Genetic disruption of USP9X sensitizes colorectal cancer cells to 5-fluorouracil

Abstract

The X-linked deubiquitinase USP9X affects the stability and activity of numerous regulatory proteins that influence cell survival. Recent studies suggest that decreased USP9X expression can confer a selective advantage onto developing cancer cells and thereby promotes disease progression. To examine the effect of USP9X on the cellular responses to anticancer therapies, we derived cancer cell lines in which the USP9X locus was disrupted by homologous recombination. The resulting USP9X-deficient cancer cells exhibited increased activation of apoptotic pathways and markedly decreased clonogenic survival in response to 5-fluorouracil, a chemotherapeutic drug that is widely used for treatment of gastrointestinal malignancies. These unexpected results suggest that cancers with low USP9X expression might be specifically sensitized to some conventional therapeutic agents.

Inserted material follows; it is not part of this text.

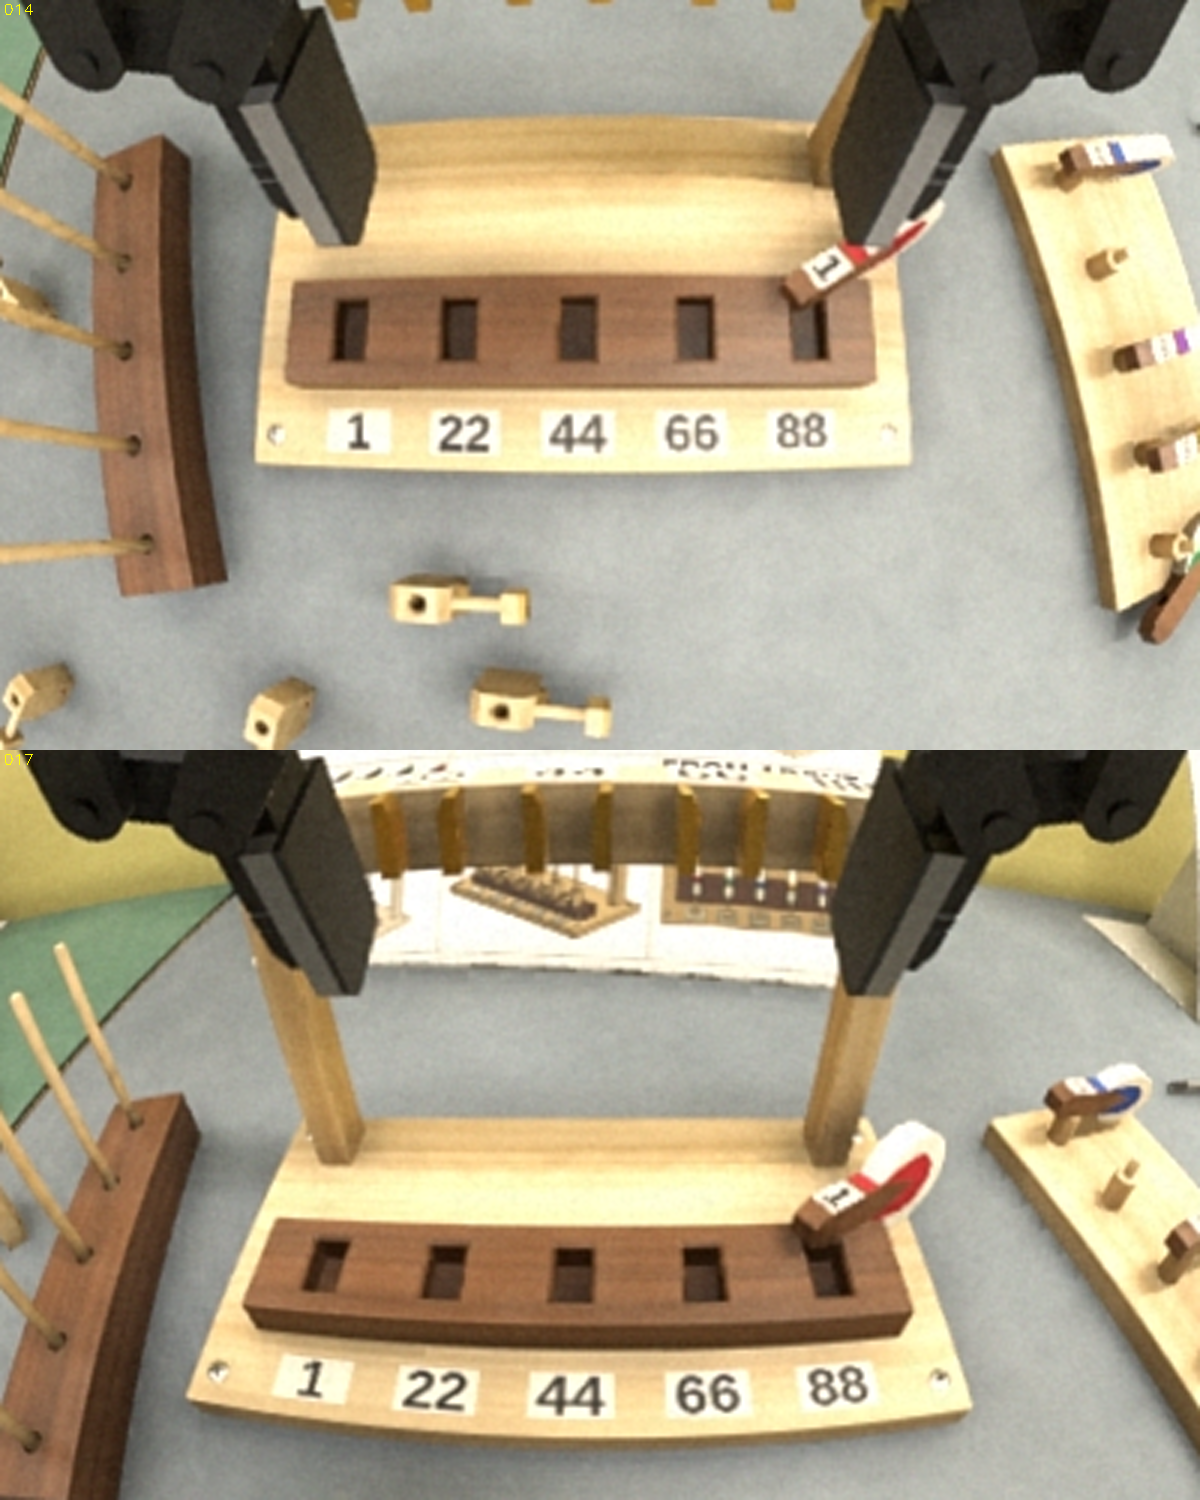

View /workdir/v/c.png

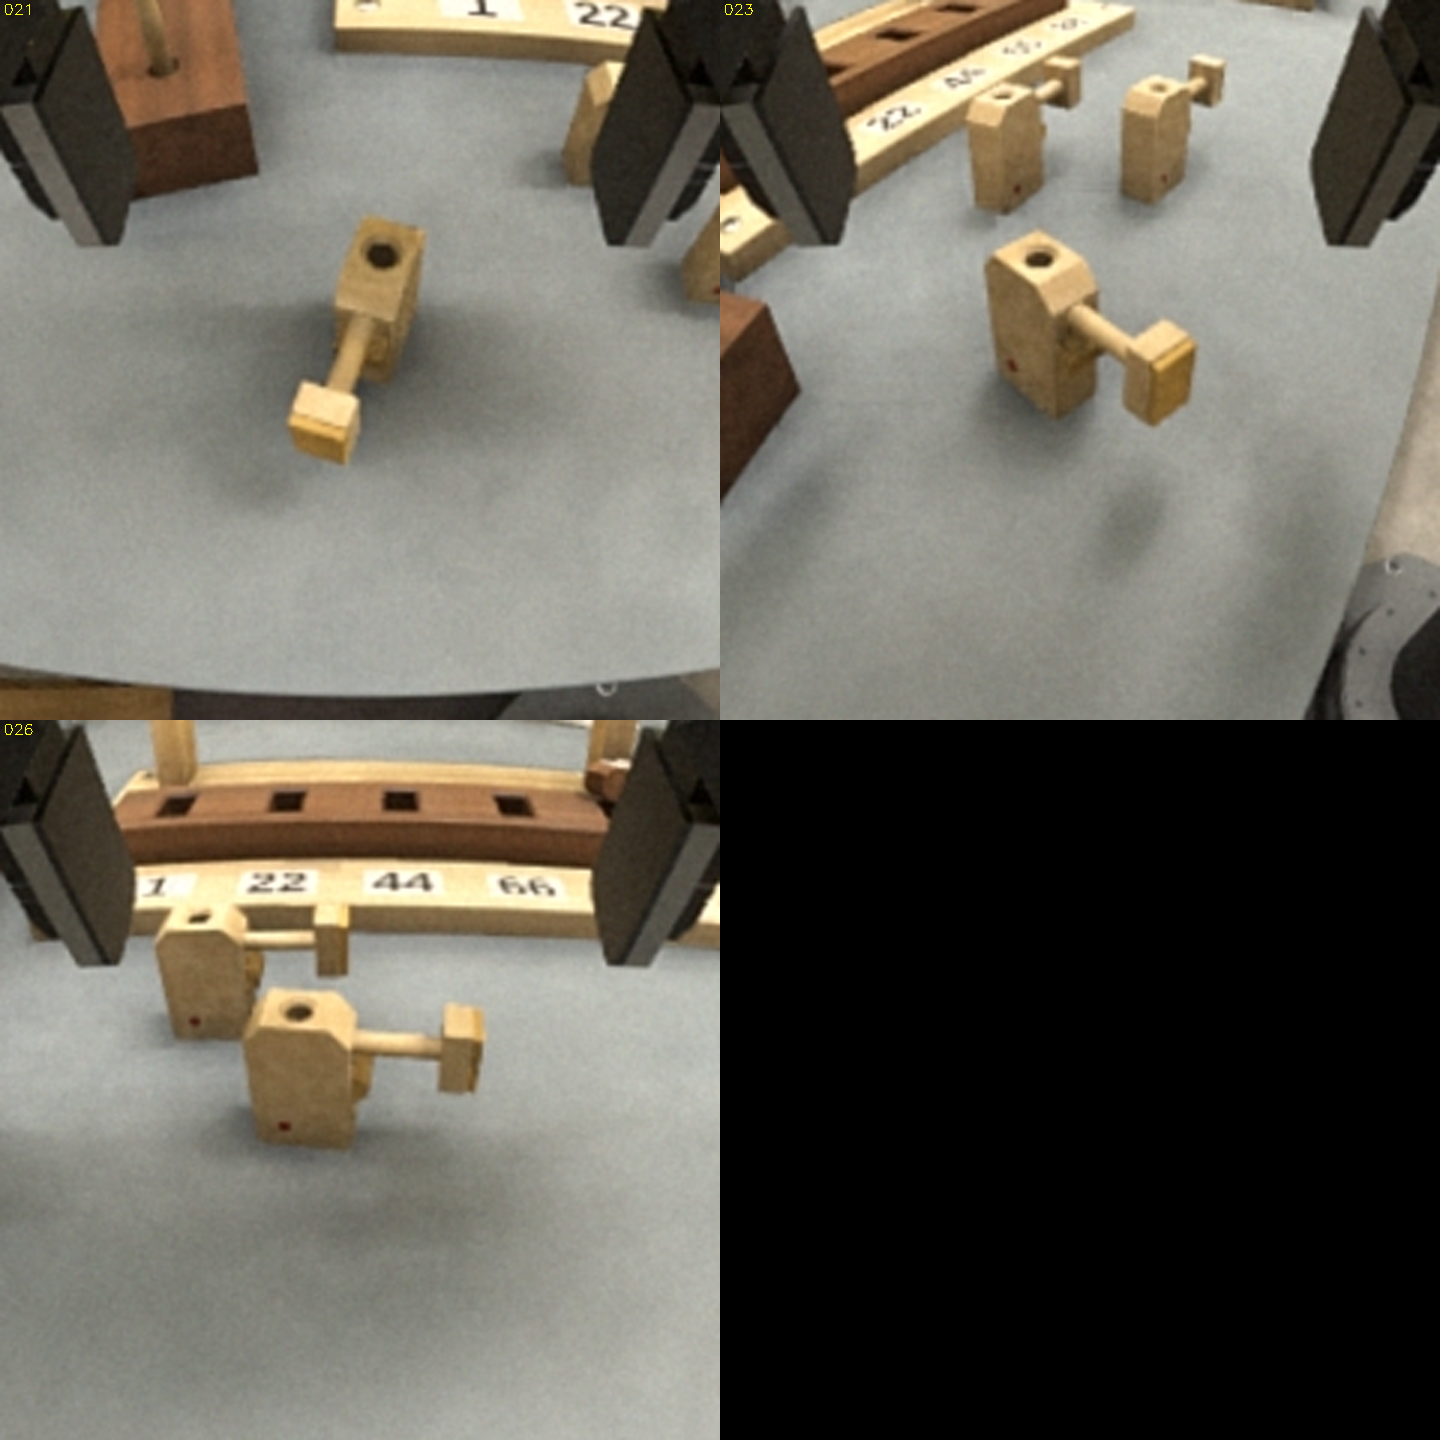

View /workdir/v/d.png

Figure 1. Targeted inactivation of human USP9X. (A) A targeting construct with two regions of homology flanking a selectable marker cassette (Neo^r) was designed to delete a 0.8 kb region containing exons 7 and 8 upon homologous integration. Primers that anneal outside the region of homology, within the region of deletion and within the selectable marker were used to identify recombinant clones. Following infection of target cells with the targeting rAAV and screening, multiple homologous recombinant clones were identified. (B) Shown are representative PCR products obtained with the indicated primer pairs. In this experiment, template DNAs were derived from one nontargeted clone (NT) and two homologous recombinants (1 and 2), all derived from HCT116 cells.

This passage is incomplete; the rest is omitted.